Girardi Gregory, Zumpano Danielle, Raybould Helen, Seker Erkin
Department of Biomedical Engineering, University of California - Davis, Davis, CA, 95616, USA.
Department of Anatomy, Physiology, and Cell Biology, University of California - Davis, Davis, CA, 95616, USA.
Bioelectron Med. 2024 Feb 21;10(1):3. doi: 10.1186/s42234-023-00140-3.

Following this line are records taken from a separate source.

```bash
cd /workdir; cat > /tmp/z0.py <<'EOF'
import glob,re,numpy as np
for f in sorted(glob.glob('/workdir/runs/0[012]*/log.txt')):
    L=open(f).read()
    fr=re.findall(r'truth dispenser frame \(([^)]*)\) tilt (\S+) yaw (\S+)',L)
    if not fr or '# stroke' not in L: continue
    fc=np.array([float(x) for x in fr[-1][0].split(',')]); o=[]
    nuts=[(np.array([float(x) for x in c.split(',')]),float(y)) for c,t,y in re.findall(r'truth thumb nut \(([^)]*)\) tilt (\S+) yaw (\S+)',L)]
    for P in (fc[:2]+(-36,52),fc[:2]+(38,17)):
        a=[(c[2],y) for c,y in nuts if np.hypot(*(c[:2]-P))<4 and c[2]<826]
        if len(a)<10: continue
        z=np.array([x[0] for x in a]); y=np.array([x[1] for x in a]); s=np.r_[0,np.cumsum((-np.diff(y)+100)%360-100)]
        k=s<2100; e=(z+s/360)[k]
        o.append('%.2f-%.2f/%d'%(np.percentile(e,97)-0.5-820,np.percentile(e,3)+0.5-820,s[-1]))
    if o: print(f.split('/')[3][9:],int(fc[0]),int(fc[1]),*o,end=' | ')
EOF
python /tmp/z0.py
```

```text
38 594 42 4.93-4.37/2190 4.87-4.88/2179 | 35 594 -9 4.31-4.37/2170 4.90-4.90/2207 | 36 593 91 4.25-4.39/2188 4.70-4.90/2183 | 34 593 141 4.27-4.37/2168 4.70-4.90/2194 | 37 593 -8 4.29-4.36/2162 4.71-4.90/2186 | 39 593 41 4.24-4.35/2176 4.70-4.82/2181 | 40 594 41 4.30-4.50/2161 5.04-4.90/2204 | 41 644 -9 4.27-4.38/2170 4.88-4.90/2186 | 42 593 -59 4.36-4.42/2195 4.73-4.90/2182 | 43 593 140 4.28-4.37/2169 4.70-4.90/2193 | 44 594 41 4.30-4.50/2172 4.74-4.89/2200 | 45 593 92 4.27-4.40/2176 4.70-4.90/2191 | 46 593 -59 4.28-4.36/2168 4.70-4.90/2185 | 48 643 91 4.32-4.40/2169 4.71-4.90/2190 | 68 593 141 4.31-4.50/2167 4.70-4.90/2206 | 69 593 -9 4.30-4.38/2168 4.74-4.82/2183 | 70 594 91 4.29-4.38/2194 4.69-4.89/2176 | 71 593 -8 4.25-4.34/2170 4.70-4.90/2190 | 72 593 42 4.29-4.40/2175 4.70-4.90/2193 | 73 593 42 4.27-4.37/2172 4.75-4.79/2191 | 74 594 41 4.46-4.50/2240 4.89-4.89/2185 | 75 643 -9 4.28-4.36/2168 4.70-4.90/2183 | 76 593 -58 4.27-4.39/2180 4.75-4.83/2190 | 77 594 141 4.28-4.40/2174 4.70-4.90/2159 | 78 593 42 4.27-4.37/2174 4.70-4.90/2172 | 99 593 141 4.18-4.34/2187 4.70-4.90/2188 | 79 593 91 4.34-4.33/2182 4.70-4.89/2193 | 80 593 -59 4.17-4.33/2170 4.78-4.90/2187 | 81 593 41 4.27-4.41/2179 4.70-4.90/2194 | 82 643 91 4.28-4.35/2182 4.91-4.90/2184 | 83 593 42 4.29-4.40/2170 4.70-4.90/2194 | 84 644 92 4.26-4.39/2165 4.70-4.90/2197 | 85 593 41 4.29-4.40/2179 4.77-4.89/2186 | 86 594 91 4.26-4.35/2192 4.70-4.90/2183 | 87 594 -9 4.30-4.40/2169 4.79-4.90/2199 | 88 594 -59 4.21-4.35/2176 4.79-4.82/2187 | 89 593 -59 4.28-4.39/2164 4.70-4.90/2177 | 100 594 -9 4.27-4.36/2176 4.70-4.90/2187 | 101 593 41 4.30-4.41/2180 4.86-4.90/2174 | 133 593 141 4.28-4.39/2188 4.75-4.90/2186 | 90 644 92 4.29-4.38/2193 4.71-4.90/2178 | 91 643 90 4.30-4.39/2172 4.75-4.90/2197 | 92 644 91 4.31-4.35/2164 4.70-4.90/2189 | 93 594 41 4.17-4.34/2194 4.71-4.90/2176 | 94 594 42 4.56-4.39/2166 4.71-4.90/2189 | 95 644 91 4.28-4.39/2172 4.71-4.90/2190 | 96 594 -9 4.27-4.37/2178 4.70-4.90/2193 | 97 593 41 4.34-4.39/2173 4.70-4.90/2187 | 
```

Vagal afferent neurons represent the key neurosensory branch of the gut-brain axis, which describes the bidirectional communication between the gastrointestinal system and the brain. These neurons are important for detecting and relaying sensory information from the periphery to the central nervous system to modulate feeding behavior, metabolism, and inflammation. Confounding variables complicate the process of isolating the role of the vagal afferents in mediating these physiological processes. Therefore, we developed a microfluidic model of the sensory branch of the gut-brain axis. We show that this microfluidic model successfully compartmentalizes the cell body and neurite terminals of the neurons, thereby simulates the anatomical layout of these neurons to more accurately study physiologically-relevant processes.
We implemented a primary rat vagal afferent neuron culture into a microfluidic platform consisting of two concentric chambers interconnected with radial microchannels. The microfluidic platform separated cell bodies from neurite terminals of vagal afferent neurons. We then introduced physiologically-relevant gastrointestinal effector molecules at the nerve terminals and assessed their retrograde transport along the neurite or capacity to elicit an electrophysiological response using live cell calcium imaging.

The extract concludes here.